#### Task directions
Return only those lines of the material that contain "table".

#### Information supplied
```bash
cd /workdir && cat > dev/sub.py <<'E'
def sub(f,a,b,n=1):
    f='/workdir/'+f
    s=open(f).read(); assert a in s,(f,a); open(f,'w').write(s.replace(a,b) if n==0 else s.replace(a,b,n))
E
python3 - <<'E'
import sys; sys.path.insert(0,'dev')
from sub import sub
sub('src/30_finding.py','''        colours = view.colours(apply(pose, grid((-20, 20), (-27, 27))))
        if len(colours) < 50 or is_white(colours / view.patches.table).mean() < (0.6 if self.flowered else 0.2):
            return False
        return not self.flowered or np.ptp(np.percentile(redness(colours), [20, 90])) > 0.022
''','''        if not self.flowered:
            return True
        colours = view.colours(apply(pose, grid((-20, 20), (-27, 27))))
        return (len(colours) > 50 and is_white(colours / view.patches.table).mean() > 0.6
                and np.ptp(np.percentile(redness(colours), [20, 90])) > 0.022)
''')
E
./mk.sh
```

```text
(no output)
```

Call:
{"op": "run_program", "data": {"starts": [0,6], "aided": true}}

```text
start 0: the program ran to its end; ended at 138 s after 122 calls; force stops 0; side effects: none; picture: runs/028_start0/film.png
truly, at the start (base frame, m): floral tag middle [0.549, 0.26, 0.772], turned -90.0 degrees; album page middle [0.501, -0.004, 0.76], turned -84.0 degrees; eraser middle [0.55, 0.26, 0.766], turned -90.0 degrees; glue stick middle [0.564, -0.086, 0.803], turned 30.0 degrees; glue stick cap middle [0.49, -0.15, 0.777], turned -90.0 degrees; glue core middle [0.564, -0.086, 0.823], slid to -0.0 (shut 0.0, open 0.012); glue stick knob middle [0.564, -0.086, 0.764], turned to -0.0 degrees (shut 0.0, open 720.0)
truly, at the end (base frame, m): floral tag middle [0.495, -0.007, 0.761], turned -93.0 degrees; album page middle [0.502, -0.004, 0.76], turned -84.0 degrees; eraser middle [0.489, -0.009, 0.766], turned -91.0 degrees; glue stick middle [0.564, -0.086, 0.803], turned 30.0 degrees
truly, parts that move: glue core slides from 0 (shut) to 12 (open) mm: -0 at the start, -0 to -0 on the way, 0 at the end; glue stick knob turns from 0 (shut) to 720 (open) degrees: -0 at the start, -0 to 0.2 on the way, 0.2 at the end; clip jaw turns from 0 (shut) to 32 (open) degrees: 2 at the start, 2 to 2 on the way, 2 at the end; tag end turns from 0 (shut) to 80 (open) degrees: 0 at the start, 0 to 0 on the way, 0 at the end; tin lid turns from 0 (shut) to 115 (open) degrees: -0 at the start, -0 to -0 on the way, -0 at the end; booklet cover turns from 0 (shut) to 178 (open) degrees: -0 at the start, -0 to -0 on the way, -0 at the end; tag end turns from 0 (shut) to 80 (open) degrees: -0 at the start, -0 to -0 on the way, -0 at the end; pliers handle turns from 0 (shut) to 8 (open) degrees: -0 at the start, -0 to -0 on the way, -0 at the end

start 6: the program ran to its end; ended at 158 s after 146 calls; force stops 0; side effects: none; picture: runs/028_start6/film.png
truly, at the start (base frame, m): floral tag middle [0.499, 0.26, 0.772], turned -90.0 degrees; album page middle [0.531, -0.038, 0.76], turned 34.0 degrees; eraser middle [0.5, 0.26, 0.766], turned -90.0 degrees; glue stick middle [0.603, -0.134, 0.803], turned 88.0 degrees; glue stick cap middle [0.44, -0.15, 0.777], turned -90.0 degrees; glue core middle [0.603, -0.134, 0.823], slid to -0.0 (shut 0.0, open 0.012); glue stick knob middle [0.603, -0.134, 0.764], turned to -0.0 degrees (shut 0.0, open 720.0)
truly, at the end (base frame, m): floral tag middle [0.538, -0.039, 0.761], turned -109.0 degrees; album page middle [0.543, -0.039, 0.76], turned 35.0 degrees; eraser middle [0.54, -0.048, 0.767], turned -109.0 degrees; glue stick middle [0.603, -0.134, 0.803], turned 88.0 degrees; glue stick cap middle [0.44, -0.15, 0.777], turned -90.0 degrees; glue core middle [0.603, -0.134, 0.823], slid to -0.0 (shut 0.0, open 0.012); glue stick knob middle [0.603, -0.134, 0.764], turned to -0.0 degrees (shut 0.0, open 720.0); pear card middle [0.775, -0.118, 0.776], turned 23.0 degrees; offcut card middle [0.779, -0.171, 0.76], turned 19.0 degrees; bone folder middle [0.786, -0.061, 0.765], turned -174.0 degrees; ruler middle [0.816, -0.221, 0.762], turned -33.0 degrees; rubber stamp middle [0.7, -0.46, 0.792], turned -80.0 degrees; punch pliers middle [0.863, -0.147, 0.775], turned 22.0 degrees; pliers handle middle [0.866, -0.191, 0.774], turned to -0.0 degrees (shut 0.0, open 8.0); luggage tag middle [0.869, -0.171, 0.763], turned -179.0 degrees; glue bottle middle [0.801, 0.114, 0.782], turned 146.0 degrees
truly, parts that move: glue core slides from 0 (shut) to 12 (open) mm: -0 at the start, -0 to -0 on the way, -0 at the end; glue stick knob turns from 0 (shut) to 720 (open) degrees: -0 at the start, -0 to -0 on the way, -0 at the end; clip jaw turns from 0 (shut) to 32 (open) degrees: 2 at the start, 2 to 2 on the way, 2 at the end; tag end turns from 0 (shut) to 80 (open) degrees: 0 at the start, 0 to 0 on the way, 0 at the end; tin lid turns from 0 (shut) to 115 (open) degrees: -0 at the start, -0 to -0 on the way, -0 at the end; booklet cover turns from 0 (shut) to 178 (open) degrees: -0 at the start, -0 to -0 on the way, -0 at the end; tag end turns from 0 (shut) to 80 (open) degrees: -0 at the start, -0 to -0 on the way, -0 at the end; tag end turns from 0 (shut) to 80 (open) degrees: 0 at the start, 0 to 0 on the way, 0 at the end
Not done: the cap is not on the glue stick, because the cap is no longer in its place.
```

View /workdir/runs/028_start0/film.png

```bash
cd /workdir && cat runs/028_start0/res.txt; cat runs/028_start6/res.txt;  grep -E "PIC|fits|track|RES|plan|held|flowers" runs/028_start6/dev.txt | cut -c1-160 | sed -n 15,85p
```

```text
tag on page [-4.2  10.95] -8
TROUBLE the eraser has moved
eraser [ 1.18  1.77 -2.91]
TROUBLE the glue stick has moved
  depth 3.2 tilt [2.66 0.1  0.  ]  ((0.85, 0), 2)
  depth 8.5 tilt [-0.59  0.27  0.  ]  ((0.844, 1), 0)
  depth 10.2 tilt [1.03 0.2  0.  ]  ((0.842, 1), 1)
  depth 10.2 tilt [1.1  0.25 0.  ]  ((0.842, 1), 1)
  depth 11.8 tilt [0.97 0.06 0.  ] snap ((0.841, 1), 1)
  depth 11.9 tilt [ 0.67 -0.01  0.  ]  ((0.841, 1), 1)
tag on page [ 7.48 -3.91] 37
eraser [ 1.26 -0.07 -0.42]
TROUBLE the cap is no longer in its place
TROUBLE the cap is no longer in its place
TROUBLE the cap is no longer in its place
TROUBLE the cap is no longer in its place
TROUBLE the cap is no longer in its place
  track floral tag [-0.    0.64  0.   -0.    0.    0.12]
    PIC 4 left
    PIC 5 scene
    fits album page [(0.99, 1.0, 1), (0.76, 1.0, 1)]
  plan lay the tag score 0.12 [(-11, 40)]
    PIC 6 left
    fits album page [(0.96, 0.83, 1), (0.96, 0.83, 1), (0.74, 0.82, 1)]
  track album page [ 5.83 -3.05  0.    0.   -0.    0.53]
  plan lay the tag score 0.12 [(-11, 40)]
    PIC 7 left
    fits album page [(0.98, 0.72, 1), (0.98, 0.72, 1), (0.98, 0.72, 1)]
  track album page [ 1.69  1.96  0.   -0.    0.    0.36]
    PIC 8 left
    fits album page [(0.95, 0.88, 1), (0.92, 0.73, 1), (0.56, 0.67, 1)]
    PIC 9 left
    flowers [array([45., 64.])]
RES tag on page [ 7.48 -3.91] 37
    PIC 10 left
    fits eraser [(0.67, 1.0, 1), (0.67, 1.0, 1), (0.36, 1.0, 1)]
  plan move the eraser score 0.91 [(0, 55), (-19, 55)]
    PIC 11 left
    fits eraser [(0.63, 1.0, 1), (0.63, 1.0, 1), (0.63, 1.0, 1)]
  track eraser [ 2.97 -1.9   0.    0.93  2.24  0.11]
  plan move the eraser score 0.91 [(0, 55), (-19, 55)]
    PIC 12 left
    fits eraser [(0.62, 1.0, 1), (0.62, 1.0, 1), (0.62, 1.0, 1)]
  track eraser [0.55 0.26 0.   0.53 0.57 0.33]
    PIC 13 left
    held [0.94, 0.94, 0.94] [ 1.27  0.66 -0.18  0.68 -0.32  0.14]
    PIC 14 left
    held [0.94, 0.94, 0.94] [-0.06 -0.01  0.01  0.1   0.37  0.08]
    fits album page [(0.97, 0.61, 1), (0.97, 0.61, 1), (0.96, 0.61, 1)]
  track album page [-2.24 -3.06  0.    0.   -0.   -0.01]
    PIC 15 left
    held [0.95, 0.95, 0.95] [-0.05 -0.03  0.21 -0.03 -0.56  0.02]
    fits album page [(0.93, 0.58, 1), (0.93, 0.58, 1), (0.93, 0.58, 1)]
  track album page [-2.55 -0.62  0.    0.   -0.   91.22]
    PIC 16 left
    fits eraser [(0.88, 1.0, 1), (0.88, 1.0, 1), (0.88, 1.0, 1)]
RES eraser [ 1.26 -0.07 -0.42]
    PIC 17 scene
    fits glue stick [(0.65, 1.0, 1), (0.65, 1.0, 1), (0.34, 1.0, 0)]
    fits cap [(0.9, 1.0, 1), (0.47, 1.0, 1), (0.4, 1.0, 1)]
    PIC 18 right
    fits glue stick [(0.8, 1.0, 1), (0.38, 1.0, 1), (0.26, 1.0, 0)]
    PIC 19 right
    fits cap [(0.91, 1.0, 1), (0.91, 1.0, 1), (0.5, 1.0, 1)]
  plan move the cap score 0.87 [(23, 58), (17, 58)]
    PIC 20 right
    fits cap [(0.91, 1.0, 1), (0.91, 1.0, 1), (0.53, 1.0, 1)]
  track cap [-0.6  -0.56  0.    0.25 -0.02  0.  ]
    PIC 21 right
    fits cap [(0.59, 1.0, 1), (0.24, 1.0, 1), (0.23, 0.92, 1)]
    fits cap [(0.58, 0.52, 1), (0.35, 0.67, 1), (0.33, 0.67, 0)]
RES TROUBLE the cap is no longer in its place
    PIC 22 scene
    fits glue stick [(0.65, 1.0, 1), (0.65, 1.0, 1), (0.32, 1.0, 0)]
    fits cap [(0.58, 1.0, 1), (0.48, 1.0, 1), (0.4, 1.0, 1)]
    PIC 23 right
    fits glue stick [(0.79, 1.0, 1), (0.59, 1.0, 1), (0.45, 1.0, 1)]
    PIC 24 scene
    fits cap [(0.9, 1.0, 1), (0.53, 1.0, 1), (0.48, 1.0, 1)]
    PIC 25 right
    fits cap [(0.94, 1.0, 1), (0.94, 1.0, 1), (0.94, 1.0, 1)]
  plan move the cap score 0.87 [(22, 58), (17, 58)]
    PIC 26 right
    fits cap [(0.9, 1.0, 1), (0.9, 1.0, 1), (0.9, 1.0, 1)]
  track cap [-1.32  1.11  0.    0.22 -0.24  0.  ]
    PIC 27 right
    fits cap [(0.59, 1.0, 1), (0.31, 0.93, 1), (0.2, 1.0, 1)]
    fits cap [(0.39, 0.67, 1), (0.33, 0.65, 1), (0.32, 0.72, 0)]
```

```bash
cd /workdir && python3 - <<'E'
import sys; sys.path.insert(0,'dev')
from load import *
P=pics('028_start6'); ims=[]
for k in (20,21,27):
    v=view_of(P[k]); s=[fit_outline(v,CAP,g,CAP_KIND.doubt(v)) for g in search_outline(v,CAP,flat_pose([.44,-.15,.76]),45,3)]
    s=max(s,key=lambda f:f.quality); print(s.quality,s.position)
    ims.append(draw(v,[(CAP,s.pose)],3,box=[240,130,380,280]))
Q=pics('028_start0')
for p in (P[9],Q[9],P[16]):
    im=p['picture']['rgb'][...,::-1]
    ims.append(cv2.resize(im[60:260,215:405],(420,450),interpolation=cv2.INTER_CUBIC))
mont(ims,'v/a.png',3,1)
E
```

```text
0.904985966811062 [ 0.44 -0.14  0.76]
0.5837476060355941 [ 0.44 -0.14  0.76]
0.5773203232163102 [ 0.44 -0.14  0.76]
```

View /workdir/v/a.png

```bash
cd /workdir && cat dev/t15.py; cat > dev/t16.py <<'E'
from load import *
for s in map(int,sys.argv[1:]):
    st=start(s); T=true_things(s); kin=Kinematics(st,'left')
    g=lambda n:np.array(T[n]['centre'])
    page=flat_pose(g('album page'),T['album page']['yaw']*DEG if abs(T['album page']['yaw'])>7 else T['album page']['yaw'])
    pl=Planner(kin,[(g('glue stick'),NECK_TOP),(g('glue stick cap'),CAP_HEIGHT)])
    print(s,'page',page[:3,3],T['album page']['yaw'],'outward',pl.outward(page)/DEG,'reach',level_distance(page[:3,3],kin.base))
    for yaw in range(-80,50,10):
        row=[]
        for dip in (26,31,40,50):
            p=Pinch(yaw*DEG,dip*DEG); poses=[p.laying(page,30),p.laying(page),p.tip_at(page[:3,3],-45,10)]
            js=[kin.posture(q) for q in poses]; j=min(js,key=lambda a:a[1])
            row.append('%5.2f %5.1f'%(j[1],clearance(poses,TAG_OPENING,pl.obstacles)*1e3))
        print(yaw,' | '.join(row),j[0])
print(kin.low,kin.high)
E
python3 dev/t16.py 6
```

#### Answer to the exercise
        if len(colours) < 50 or is_white(colours / view.patches.table).mean() < (0.6 if self.flowered else 0.2):
        return (len(colours) > 50 and is_white(colours / view.patches.table).mean() > 0.6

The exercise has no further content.